En 1988 déjà, et c’est ce que rappelle la dernière page de ce dossier, à l’occasion de la campagne « Échec à l’échec » et des résultats des enquêtes lancées auprès des personnels et des parents, le Sgen-CFDT faisait le constat que le redoublement était inscrit fortement dans la culture française même si chacun, parent comme enseignant, faisait le constat de sa faible efficacité, voire de sa nocivité.

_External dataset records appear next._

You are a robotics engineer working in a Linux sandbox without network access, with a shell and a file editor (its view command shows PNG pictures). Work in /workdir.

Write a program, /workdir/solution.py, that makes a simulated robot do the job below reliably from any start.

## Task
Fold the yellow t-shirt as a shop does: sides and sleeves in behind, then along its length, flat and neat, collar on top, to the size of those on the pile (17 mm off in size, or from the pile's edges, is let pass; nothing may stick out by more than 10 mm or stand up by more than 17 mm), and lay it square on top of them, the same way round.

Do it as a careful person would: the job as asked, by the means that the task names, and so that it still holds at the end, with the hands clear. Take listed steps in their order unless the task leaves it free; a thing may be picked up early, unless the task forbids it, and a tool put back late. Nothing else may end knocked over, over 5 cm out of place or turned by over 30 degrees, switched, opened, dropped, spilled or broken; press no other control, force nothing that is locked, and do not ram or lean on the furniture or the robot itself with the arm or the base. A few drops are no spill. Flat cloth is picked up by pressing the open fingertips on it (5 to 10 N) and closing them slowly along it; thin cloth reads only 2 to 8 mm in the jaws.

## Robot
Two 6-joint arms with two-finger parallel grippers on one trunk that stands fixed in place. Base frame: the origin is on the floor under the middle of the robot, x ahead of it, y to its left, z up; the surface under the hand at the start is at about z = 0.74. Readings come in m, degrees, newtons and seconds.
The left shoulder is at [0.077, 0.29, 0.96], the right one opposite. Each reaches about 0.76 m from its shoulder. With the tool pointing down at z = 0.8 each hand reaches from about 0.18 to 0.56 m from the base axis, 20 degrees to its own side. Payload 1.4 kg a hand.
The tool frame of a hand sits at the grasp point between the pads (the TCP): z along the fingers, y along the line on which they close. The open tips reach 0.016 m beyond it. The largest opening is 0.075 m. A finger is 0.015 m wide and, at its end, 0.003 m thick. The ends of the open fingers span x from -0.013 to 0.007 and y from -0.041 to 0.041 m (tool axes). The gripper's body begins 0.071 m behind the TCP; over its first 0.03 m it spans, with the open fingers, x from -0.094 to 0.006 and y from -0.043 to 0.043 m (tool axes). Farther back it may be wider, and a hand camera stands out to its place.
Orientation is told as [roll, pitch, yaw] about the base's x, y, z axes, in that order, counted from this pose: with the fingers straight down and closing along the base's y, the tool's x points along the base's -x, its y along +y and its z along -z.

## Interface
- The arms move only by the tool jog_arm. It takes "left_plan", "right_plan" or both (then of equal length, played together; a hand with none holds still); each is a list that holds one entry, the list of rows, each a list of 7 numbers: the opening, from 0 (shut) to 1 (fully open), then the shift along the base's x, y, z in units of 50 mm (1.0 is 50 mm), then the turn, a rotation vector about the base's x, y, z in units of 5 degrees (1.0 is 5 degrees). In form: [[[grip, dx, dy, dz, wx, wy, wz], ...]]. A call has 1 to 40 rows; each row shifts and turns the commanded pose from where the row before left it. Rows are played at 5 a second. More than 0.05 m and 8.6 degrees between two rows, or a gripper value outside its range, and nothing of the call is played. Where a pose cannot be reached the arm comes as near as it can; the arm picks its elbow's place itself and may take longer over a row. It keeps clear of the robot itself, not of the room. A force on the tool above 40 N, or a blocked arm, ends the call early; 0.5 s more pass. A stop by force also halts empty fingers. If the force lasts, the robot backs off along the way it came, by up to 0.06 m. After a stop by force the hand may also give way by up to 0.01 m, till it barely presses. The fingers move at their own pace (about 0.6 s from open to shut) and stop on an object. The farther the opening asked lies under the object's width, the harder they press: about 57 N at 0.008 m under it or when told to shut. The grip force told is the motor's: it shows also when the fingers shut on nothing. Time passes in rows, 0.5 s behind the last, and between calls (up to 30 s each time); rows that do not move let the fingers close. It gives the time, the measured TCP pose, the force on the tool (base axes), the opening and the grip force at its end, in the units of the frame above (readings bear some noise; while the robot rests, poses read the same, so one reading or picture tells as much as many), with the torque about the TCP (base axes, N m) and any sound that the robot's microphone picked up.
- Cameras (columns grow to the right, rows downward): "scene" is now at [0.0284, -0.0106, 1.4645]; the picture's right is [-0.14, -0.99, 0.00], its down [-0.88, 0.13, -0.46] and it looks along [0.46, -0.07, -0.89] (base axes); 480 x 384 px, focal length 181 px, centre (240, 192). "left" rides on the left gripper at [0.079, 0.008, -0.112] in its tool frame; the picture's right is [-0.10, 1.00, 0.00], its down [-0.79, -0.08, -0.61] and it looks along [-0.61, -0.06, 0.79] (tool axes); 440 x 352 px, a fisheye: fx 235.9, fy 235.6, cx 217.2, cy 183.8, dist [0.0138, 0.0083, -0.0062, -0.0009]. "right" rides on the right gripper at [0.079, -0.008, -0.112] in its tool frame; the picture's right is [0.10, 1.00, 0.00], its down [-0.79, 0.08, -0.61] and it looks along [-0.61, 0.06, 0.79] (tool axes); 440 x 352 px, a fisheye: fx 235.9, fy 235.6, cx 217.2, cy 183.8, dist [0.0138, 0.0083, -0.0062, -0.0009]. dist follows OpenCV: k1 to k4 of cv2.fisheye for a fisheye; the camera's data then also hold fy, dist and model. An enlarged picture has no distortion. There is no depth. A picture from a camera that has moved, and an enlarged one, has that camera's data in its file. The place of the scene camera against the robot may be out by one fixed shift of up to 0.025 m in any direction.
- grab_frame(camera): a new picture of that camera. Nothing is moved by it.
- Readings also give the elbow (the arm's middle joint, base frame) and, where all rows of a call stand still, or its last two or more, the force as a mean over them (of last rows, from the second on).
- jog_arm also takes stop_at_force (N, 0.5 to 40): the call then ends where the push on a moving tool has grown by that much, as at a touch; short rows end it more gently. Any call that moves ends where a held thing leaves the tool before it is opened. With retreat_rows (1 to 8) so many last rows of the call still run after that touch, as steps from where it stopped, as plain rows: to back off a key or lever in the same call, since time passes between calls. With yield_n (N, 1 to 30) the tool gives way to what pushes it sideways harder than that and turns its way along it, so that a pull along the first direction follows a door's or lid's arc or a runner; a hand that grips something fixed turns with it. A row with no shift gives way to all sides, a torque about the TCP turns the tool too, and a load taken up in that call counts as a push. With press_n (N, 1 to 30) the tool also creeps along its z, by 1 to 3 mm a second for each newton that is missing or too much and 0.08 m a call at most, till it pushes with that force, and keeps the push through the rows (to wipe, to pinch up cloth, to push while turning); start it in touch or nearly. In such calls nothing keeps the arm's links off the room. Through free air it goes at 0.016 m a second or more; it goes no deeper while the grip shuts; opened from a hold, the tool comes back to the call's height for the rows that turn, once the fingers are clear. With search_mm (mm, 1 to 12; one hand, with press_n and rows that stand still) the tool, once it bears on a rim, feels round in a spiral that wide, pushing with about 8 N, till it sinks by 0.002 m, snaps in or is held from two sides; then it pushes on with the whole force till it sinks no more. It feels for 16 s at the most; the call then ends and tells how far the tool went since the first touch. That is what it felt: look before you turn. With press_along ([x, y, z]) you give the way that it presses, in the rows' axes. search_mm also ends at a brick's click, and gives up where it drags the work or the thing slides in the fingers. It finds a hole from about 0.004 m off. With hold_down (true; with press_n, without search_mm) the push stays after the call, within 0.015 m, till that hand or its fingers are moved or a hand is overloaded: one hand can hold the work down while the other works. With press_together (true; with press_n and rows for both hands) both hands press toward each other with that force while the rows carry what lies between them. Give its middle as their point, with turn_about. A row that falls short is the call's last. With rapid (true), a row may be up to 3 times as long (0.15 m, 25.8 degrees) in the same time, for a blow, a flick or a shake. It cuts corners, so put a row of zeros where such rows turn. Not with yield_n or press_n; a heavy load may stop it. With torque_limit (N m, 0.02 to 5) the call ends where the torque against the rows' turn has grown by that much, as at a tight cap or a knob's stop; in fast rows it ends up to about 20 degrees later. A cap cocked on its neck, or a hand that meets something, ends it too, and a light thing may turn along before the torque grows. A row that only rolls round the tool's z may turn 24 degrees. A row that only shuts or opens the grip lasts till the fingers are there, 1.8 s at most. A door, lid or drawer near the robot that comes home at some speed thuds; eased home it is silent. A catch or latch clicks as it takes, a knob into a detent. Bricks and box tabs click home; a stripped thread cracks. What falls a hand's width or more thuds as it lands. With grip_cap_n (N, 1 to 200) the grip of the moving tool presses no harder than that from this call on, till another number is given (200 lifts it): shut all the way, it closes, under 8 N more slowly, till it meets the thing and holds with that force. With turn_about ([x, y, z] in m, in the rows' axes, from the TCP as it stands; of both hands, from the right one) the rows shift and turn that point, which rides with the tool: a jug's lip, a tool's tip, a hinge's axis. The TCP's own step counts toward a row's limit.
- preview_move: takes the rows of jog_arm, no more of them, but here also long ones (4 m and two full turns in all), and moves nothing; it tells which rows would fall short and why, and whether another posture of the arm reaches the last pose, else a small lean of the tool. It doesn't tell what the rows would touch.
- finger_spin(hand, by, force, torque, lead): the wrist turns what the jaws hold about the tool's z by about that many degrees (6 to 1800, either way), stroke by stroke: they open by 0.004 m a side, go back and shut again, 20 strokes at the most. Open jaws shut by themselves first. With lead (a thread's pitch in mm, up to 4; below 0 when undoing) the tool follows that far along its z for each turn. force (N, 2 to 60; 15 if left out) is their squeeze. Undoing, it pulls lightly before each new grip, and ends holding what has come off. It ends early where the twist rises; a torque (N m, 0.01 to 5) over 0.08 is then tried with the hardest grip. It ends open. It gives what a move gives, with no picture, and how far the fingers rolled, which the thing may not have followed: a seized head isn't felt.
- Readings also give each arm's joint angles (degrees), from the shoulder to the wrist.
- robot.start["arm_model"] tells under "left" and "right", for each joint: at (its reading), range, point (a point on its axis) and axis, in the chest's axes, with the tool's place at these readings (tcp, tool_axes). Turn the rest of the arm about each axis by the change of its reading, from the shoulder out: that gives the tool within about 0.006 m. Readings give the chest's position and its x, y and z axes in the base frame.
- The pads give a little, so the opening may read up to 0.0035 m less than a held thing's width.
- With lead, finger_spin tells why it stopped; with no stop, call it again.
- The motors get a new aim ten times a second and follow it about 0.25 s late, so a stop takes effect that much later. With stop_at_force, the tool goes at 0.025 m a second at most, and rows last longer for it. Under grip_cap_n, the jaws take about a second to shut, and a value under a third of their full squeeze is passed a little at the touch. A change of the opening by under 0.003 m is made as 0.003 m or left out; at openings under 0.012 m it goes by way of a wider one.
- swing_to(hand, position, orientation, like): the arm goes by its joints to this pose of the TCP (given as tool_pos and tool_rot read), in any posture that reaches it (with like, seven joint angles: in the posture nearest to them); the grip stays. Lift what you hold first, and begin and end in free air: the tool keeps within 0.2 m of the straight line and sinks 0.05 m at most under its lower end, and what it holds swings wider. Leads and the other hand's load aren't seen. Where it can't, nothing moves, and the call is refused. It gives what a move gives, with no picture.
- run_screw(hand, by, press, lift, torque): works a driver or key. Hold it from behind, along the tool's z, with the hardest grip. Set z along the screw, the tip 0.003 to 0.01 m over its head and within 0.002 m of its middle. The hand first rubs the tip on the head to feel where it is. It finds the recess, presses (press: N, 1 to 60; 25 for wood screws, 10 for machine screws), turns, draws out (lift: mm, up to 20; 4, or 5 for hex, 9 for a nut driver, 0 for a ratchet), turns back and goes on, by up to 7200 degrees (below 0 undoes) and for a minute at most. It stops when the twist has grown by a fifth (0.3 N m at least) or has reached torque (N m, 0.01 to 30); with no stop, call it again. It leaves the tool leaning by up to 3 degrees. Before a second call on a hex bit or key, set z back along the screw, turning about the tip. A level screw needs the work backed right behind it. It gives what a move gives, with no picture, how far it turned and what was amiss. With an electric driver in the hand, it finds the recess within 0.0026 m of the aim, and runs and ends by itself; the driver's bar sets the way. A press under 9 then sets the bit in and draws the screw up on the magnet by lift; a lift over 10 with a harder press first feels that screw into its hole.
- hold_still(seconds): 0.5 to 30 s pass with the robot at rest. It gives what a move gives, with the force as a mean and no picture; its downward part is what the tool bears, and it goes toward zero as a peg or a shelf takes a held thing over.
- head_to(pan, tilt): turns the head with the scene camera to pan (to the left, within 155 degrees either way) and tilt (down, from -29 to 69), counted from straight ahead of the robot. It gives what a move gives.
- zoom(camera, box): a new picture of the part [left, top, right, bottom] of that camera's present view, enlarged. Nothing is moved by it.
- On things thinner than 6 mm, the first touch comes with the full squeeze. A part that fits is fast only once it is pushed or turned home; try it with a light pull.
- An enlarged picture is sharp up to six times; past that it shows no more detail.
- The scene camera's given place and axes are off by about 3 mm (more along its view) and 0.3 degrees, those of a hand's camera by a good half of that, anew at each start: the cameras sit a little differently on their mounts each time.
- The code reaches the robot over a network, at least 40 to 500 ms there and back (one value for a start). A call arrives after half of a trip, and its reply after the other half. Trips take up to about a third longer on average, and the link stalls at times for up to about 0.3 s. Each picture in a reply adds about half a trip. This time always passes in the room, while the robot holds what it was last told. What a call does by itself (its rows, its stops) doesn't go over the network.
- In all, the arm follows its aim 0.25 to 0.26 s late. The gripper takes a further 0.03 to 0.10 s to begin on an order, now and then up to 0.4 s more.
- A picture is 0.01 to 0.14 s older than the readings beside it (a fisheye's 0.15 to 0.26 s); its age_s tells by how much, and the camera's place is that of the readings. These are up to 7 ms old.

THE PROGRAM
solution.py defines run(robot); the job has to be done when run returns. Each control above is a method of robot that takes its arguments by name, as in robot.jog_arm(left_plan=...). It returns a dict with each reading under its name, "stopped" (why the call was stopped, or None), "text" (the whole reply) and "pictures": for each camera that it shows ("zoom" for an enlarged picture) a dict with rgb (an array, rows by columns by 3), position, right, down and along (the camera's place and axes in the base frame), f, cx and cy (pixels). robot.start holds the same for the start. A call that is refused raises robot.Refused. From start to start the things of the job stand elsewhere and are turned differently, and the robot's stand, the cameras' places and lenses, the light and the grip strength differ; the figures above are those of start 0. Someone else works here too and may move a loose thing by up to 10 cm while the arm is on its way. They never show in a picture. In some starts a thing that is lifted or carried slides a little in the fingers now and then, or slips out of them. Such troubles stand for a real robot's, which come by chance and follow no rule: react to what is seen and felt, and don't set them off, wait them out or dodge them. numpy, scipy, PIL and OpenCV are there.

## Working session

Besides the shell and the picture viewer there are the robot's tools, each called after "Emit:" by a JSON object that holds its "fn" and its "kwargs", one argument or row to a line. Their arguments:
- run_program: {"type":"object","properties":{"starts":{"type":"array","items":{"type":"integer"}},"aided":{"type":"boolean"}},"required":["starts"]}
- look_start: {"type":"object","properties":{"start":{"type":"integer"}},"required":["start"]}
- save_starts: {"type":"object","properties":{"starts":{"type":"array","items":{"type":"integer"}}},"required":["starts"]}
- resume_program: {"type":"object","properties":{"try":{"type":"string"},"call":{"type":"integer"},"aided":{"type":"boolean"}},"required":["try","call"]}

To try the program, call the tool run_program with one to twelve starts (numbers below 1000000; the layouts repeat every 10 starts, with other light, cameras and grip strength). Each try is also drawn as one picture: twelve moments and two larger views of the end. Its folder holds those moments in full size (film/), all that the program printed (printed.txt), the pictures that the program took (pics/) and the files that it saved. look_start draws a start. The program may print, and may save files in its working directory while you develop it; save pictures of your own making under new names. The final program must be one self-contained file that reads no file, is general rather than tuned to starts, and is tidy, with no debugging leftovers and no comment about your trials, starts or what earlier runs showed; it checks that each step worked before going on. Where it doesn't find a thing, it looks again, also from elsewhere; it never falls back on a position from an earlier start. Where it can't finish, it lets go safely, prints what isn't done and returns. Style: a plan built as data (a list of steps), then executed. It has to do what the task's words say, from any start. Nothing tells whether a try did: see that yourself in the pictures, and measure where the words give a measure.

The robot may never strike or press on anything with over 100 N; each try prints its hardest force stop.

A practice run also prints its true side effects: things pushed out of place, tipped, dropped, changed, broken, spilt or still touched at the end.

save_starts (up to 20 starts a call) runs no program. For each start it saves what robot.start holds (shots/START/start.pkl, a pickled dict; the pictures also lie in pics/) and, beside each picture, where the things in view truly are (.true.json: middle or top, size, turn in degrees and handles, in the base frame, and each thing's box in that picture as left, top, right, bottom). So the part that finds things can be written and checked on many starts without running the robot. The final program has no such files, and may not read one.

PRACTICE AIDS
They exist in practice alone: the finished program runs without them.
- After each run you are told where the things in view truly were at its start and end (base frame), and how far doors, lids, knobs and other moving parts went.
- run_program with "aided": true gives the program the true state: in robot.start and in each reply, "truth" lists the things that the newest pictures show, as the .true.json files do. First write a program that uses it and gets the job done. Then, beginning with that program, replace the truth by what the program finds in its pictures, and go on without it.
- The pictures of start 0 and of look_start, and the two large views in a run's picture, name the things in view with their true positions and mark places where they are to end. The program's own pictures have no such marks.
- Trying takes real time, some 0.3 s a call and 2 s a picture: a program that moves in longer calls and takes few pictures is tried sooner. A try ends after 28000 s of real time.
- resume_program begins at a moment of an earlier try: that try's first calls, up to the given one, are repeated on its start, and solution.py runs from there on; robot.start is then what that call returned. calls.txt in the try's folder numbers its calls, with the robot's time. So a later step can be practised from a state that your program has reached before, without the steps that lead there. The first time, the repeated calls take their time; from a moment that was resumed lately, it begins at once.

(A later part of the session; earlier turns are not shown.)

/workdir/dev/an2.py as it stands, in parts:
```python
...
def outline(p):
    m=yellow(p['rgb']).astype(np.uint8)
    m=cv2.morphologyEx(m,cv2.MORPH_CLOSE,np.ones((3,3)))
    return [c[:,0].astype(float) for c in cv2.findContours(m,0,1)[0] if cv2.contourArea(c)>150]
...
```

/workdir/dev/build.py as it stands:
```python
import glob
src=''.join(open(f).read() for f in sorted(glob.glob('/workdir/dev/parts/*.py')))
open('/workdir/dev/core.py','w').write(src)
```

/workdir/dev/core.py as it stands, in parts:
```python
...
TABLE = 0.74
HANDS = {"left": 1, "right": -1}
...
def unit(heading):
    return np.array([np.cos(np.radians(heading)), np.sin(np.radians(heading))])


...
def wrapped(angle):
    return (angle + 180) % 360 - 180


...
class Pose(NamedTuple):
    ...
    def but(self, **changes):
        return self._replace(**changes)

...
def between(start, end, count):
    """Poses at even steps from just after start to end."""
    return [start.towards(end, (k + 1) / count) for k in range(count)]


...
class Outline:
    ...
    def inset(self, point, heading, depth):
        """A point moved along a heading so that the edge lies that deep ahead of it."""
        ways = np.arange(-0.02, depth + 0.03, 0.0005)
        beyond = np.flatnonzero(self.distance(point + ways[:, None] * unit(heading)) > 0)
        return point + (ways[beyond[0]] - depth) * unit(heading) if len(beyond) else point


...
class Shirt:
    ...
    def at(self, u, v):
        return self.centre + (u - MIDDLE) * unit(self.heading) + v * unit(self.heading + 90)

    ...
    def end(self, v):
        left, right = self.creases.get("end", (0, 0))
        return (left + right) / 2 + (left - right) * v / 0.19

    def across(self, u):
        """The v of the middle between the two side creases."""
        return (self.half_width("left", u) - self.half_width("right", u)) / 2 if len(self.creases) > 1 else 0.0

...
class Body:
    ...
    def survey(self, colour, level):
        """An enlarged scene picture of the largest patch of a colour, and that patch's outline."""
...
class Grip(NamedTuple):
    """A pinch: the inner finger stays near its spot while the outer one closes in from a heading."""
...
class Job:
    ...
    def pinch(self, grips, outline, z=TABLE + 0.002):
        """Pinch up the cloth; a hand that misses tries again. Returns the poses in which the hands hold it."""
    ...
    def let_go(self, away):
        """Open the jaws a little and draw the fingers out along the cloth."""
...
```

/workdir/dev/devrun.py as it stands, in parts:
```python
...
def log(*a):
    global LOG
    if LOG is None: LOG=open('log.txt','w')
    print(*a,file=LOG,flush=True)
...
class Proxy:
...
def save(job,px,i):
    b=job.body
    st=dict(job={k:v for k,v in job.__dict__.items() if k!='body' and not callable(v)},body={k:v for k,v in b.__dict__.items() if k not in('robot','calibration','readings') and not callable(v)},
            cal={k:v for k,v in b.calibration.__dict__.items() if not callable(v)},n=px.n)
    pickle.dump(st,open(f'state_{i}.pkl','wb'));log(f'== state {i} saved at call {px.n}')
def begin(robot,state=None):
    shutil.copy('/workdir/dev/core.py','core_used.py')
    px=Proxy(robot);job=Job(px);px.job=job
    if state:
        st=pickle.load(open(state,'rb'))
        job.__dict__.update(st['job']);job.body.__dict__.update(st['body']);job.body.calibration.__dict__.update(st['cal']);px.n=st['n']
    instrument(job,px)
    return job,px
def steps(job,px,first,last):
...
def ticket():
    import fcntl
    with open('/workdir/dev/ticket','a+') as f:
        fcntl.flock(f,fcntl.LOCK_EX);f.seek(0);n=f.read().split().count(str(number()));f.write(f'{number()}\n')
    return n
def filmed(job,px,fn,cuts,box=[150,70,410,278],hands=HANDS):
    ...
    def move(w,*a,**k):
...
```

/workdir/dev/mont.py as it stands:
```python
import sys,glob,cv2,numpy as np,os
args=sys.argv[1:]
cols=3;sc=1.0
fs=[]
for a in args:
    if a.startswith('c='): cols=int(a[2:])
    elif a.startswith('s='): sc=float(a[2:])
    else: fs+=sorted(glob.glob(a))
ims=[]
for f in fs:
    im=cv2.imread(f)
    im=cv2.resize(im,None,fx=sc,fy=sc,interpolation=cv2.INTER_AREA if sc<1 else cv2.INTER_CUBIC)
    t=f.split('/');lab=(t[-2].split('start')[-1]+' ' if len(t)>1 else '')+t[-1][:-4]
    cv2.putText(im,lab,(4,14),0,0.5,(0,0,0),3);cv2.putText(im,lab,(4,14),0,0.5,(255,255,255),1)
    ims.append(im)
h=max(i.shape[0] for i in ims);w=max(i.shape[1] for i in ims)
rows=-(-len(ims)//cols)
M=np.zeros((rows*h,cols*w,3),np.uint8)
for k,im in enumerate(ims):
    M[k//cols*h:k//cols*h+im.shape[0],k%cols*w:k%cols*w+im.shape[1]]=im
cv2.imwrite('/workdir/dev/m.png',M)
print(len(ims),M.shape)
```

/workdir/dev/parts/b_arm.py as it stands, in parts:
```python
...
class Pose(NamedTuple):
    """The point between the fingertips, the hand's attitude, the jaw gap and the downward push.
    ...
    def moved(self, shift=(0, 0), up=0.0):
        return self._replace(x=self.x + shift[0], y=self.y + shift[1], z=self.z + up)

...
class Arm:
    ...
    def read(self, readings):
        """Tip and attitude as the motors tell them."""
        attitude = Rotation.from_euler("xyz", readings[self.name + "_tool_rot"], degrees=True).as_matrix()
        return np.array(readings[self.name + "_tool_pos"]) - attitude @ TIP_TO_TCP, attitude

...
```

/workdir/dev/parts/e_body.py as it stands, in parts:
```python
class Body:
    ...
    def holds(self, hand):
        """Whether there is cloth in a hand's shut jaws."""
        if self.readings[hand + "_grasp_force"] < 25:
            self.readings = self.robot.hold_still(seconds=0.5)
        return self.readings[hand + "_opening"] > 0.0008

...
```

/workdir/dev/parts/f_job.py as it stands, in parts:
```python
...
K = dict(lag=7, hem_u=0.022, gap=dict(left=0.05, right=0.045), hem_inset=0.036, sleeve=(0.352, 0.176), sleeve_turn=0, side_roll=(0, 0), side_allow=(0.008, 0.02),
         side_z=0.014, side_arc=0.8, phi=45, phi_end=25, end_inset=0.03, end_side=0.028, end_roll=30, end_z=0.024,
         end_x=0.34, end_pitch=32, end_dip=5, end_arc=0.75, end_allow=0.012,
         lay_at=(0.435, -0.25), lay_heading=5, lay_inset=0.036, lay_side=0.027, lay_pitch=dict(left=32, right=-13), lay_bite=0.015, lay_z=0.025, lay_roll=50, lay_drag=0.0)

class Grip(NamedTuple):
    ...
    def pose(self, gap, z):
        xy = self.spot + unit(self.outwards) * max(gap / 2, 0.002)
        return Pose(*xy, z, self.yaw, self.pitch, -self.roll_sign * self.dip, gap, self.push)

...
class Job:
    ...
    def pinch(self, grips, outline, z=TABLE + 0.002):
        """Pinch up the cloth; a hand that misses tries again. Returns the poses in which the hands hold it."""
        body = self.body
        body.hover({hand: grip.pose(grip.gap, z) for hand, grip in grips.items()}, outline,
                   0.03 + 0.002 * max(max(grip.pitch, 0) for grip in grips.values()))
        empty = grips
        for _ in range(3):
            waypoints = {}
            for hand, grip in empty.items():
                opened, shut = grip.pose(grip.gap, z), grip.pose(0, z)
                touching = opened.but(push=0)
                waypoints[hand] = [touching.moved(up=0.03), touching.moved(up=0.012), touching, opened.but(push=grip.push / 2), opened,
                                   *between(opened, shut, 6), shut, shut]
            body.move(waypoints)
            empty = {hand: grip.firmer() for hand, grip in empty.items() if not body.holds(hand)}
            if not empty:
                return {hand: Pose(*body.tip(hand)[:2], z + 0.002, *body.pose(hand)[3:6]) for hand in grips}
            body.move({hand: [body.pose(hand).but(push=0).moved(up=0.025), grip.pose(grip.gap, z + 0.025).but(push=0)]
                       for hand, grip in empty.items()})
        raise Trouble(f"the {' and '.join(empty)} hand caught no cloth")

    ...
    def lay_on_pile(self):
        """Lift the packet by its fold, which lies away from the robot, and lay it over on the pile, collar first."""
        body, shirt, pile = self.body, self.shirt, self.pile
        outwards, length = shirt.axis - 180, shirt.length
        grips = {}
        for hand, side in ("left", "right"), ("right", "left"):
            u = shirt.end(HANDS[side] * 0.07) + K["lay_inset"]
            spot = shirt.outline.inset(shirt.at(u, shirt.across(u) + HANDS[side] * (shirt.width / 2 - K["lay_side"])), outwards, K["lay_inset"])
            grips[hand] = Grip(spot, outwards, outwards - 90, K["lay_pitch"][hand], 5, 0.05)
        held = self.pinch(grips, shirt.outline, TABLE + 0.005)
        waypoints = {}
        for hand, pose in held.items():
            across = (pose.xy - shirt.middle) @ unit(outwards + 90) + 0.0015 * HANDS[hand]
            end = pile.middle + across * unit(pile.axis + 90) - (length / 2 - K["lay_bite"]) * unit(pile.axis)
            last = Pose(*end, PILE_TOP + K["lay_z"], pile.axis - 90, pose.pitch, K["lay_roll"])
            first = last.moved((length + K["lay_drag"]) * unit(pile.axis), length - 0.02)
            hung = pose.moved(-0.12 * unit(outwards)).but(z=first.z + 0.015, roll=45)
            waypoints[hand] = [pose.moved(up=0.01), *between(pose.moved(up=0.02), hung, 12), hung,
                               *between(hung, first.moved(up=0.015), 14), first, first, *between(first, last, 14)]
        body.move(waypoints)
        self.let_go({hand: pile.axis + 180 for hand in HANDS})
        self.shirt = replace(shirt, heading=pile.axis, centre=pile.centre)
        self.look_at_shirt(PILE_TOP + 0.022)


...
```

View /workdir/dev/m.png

La loi d’orientation de 1989, en instituant la politique de cycles, ouvrait la perspective d’un réduction drastique du redoublement et tout particulièrement à l’école élémentaire où ses effets sont les plus nocifs, comme le montrent depuis plus de vingt ans les chiffres produits par le ministère. C’est ce que montre aussi le récent avis du Haut conseil à l’évaluation de l’École et les travaux de tous les chercheurs comme en témoigne Jean-Jacques Paul, de l’Irédu (université de Bourgogne). Le redoublement a effectivement diminué ces dernières années mais il reste inscrit à un niveau très élevé dans les pratiques du système éducatif français : parents et enseignants se résignent au redoublement, en l’absence de perspective plus claire en termes de prise en charge de la difficulté de certains élèves. Et pourtant, on sait maintenant que d’autres systèmes éducatifs européens ont de meilleurs résultats que l’École française, sans n’avoir jamais recours au redoublement.
C’est donc ailleurs que dans le redoublement qu’il faut chercher les moyens de la réussite de tous, dans cette démarche qui consiste pour le Sgen-CFDT à placer l’élève au centre du système éducatif, dans une démarche qui donne aux personnels les moyens de faire vivre vraiment la politique des cycles, qui favorise la personnalisation des apprentissages, la prise en charge collective du suivi individualisé et de l’accompagnement des élèves dans des modalités diversifiées d’apprentissage qui permettent de répondre à des besoins spécifiques, de restaurer et d’entretenir le désir d’apprendre et le plaisir d’enseigner.